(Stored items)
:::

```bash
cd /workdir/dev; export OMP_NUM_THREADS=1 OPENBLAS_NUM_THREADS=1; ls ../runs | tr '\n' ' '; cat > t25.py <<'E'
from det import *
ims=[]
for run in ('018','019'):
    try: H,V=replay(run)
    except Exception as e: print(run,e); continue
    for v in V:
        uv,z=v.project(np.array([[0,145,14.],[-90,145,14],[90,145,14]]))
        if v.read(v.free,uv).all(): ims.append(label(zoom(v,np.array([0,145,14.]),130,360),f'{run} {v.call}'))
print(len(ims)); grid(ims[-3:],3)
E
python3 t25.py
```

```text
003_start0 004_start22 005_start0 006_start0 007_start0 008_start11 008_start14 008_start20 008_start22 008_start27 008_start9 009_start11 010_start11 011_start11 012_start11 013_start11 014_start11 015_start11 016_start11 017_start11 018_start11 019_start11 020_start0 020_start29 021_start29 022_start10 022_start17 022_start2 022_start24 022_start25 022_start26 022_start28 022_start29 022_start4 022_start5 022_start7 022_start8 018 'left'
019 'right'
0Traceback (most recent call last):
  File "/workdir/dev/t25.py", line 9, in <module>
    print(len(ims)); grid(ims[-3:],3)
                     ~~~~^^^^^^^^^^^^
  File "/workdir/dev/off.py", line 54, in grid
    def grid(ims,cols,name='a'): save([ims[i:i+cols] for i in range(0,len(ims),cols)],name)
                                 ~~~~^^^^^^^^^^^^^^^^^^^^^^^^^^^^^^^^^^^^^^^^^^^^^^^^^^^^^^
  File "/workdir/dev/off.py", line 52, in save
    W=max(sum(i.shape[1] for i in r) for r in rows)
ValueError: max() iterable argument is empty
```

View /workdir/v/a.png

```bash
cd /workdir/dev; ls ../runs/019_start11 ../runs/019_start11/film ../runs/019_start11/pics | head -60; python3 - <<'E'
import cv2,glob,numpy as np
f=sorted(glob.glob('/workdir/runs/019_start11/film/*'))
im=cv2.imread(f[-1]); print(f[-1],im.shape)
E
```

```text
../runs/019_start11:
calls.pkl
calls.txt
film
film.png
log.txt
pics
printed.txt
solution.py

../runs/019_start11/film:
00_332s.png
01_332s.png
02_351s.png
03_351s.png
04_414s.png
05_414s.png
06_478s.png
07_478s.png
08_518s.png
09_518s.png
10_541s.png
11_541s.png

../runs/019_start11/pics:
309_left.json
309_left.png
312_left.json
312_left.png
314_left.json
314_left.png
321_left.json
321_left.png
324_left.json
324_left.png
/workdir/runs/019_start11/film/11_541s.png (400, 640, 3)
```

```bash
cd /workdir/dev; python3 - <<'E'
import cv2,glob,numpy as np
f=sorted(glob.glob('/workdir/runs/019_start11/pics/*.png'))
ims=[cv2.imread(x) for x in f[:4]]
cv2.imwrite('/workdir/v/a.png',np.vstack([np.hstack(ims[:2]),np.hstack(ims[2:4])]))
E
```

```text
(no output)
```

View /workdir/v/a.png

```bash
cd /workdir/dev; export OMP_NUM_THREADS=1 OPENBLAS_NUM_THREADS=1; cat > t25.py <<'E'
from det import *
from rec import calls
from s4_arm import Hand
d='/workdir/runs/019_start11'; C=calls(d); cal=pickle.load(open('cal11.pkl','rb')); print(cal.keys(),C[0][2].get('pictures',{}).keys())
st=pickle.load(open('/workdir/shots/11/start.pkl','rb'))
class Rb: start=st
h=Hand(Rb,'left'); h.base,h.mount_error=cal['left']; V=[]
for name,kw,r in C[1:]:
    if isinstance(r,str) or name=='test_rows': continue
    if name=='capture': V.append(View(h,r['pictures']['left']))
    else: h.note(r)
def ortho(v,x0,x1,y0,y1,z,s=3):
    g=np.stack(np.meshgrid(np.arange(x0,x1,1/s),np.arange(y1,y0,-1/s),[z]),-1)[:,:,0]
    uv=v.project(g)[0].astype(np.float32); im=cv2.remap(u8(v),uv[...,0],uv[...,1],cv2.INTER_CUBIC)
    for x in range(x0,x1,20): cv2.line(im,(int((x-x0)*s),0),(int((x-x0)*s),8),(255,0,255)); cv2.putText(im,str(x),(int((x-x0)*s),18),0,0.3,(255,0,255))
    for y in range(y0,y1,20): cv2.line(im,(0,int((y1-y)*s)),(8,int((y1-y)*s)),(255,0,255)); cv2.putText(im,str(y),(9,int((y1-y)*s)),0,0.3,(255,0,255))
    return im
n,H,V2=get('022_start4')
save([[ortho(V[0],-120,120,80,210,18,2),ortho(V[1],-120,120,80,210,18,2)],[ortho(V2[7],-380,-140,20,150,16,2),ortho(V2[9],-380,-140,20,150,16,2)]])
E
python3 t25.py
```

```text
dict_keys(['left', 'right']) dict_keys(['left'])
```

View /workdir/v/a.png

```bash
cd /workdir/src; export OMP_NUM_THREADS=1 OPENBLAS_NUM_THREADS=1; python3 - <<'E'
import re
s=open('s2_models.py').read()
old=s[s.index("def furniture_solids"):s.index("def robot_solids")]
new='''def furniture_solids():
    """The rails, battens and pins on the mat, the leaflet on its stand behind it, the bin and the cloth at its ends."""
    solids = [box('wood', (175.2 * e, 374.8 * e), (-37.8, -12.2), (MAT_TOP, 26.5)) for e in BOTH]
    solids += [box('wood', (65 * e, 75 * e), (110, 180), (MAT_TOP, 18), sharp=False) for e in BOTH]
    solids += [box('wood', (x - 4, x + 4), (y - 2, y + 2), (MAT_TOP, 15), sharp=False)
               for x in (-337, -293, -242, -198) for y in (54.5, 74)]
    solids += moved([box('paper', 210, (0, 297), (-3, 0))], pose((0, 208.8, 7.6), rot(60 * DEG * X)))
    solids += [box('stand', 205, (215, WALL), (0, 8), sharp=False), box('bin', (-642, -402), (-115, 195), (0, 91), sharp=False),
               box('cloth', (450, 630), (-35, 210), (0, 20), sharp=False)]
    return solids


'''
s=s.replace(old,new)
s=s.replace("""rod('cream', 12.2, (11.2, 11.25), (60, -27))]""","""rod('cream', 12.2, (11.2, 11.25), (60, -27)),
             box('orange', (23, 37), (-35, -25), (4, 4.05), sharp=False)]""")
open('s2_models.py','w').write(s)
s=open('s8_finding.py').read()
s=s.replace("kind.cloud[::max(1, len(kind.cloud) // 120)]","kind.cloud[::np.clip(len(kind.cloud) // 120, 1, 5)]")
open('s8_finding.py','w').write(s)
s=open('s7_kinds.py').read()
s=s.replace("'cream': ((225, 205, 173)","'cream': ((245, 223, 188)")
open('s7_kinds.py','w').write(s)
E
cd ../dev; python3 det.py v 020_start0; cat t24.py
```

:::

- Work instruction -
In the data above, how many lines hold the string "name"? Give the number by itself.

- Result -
4